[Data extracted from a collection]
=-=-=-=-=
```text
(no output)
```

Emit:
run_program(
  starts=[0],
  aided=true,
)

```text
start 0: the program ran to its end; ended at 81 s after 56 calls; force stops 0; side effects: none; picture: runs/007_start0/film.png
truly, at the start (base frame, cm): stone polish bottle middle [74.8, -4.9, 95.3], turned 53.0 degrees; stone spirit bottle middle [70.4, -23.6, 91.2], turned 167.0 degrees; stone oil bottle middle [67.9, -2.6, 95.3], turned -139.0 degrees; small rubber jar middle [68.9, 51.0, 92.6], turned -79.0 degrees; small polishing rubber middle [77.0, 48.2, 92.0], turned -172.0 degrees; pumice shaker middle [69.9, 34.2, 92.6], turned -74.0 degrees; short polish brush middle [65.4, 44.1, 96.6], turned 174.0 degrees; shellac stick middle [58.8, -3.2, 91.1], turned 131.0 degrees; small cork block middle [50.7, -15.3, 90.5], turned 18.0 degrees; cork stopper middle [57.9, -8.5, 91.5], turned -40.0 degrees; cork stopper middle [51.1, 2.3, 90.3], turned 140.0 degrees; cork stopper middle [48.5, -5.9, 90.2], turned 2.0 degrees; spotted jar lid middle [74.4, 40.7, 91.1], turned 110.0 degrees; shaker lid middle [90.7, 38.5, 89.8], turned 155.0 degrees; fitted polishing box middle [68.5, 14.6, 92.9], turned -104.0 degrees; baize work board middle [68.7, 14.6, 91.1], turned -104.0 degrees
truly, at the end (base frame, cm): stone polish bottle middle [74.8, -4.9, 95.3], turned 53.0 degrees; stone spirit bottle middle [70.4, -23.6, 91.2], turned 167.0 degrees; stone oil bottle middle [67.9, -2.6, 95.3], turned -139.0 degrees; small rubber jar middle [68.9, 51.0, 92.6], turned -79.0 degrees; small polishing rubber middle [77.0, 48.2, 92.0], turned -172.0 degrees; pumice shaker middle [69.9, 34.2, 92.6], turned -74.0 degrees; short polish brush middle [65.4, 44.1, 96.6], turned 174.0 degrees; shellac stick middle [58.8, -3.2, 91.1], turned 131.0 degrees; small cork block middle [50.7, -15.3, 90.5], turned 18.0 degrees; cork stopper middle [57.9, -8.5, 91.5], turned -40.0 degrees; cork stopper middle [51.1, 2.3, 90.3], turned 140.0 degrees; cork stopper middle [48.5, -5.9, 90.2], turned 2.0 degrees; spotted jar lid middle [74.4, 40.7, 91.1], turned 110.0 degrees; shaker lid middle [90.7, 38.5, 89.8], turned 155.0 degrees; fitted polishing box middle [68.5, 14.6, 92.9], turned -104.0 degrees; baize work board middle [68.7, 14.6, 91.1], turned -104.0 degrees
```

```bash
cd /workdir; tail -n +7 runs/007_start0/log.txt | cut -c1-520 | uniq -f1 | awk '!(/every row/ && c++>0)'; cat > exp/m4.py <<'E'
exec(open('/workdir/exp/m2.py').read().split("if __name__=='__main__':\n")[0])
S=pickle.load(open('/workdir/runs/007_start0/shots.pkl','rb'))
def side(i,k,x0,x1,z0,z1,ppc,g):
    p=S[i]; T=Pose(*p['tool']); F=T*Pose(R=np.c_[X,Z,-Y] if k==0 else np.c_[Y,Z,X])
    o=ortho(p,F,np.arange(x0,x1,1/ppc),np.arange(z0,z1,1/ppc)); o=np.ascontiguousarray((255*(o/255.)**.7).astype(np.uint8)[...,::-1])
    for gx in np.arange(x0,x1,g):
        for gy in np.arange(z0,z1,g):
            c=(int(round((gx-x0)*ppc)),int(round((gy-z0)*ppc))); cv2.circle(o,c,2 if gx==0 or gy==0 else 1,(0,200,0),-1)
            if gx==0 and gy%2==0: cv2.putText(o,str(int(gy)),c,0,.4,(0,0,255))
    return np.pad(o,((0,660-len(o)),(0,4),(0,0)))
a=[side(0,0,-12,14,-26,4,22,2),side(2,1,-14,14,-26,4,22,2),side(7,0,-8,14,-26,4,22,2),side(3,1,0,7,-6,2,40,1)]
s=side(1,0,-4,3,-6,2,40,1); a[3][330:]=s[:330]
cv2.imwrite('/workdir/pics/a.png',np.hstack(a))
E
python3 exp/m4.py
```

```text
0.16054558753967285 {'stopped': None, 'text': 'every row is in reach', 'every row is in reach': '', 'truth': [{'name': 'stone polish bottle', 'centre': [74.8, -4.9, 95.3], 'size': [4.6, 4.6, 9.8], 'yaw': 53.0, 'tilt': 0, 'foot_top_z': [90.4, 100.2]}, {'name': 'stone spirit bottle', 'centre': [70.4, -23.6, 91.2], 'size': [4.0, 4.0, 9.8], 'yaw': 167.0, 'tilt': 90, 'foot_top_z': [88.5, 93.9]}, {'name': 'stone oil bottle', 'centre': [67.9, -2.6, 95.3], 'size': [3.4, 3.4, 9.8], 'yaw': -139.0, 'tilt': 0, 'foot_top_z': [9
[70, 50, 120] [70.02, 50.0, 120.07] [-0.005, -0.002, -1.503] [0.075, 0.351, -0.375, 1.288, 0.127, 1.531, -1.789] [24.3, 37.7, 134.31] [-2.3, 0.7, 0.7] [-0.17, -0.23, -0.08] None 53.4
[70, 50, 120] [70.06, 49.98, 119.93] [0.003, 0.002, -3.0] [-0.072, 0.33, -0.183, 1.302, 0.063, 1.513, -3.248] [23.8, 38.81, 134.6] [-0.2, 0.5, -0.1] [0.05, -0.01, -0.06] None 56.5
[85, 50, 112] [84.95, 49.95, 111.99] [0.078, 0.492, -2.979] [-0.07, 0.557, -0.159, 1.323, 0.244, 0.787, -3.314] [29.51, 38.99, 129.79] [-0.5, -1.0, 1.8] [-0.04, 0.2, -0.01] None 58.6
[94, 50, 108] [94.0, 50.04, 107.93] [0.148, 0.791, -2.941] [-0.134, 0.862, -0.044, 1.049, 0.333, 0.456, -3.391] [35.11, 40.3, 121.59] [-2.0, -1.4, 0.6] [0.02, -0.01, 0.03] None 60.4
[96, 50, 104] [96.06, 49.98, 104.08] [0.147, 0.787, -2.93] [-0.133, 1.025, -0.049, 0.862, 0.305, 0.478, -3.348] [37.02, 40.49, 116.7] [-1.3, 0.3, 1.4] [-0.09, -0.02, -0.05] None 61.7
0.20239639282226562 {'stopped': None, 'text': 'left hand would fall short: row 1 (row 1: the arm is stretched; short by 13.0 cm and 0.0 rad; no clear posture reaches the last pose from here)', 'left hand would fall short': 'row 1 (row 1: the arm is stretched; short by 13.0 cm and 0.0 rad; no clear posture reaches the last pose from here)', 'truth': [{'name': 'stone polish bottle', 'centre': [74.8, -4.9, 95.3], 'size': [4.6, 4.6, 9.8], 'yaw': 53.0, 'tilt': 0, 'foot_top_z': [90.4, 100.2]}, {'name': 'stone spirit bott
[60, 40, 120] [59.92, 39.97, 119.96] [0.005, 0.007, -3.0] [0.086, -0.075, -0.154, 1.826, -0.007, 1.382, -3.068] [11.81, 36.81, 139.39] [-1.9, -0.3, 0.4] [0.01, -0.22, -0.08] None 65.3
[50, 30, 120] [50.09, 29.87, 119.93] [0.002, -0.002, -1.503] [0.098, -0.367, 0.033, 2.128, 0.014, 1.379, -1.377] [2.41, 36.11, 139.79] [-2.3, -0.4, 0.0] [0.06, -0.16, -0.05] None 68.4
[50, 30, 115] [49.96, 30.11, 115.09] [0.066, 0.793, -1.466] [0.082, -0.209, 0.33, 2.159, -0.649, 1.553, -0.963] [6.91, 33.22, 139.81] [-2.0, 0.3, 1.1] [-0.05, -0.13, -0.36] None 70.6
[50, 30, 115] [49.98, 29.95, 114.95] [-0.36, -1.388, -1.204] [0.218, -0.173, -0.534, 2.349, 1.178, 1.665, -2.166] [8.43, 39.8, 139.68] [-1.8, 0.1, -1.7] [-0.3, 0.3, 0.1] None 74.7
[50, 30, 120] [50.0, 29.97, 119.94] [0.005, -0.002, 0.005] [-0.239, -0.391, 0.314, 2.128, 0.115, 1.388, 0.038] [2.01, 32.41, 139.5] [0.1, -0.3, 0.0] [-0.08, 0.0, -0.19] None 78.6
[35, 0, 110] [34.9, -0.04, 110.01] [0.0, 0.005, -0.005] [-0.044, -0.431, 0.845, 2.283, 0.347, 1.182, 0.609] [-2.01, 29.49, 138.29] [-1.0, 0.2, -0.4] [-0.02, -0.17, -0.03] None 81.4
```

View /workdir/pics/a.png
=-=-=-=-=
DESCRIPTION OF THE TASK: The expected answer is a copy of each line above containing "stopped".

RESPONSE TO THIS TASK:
0.16054558753967285 {'stopped': None, 'text': 'every row is in reach', 'every row is in reach': '', 'truth': [{'name': 'stone polish bottle', 'centre': [74.8, -4.9, 95.3], 'size': [4.6, 4.6, 9.8], 'yaw': 53.0, 'tilt': 0, 'foot_top_z': [90.4, 100.2]}, {'name': 'stone spirit bottle', 'centre': [70.4, -23.6, 91.2], 'size': [4.0, 4.0, 9.8], 'yaw': 167.0, 'tilt': 90, 'foot_top_z': [88.5, 93.9]}, {'name': 'stone oil bottle', 'centre': [67.9, -2.6, 95.3], 'size': [3.4, 3.4, 9.8], 'yaw': -139.0, 'tilt': 0, 'foot_top_z': [9
0.20239639282226562 {'stopped': None, 'text': 'left hand would fall short: row 1 (row 1: the arm is stretched; short by 13.0 cm and 0.0 rad; no clear posture reaches the last pose from here)', 'left hand would fall short': 'row 1 (row 1: the arm is stretched; short by 13.0 cm and 0.0 rad; no clear posture reaches the last pose from here)', 'truth': [{'name': 'stone polish bottle', 'centre': [74.8, -4.9, 95.3], 'size': [4.6, 4.6, 9.8], 'yaw': 53.0, 'tilt': 0, 'foot_top_z': [90.4, 100.2]}, {'name': 'stone spirit bott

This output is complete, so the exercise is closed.